What is Narrative Pacing?
Narrative pacing is a term to describe how the book feels to a reader—fast or slow. It’s the momentum the reader feels to pull them forward in the story. Your reader wants to feel immersed in the actions and thoughts of the characters.
Writer David Mamet said:
Clunky language, bad dialogue, and poorly-conceived scenes will all draw your reader out of the story. Pace will help keep them there.
Good pacing is crucial to the flow of your story’s narrative. It’s the glue that cements your reader to the story. When pacing fails, readers become disinterested, disappointed, or even angry. They may not know why the story didn’t hold their interest, but they may put down your book, never to pick it up again.
In a mystery novel, you want to keep the reader involved in guessing the final outcome while leading them through the story through the eyes of the detective. You control the pace and the tension building the story scene by scene.
Your choice of language can speed up the story or slow it down. Dialogue and action speed things up. Keep paragraphs short. Visually your reader sees a lot of white space on the page and reads down.

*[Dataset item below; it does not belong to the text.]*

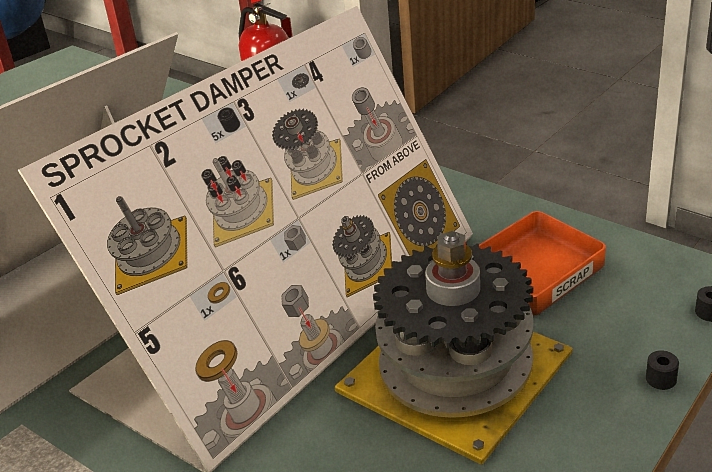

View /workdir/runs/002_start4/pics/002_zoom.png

Descriptive passages tend to slow down the story. If you need narrative description, break up the text into short paragraphs rather than one long passage. This will help your reader keep going down the page.
Break up long passages with short dialogue. Even a brief exchange will liven the pace. On the other hand, if you have a long section of dialogue, insert brief narrative descriptions like what the characters see or how the weather affects their action. You’ll keep the reader grounded in time and place.

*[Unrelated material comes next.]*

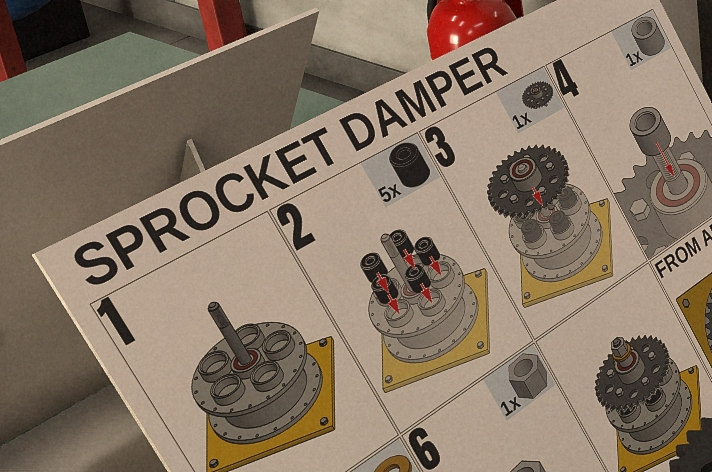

At the paragraph level, vary your sentence length. For example, a long sentence will slow down a reader. Surround that sentence with short sentences.
To create successful conflict in your story, first, your reader must be invested in the character. They must care about the character. Otherwise, they won’t care about the threat, large or small, to the character’s well being.
Early on, introduce your reader to your character’s vulnerability and to their desire. Setting up this contrast immediately introduces tension and prepares your reader for any obstacles that confront your character later in the story.
Each subsequent conflict, whether large or small, tests your character’s strengths and weaknesses.
As you introduce each character trait, opinion, and response, you give your reader more opportunity to care.
So, save the fight scenes and battles of wits for later in the story. First, give your reader moments to empathize and care for your hero.
Along with character traits, your protagonist needs at least one goal. And the reader needs to know the consequences of not reaching the goal.
Mystery writers have a clear goal—catch the villain. But you also need to clarify what the stakes are if your sleuth fails.
As your sleuth tries to solve the mystery puzzle, smaller goals and accompanying stakes help you build conflict and tension in the long middle. And here’s where you can make the situation go from bad to worse. And just to add complication, what if your character gets what they want, but getting what they want puts them in an even worse position than they were before.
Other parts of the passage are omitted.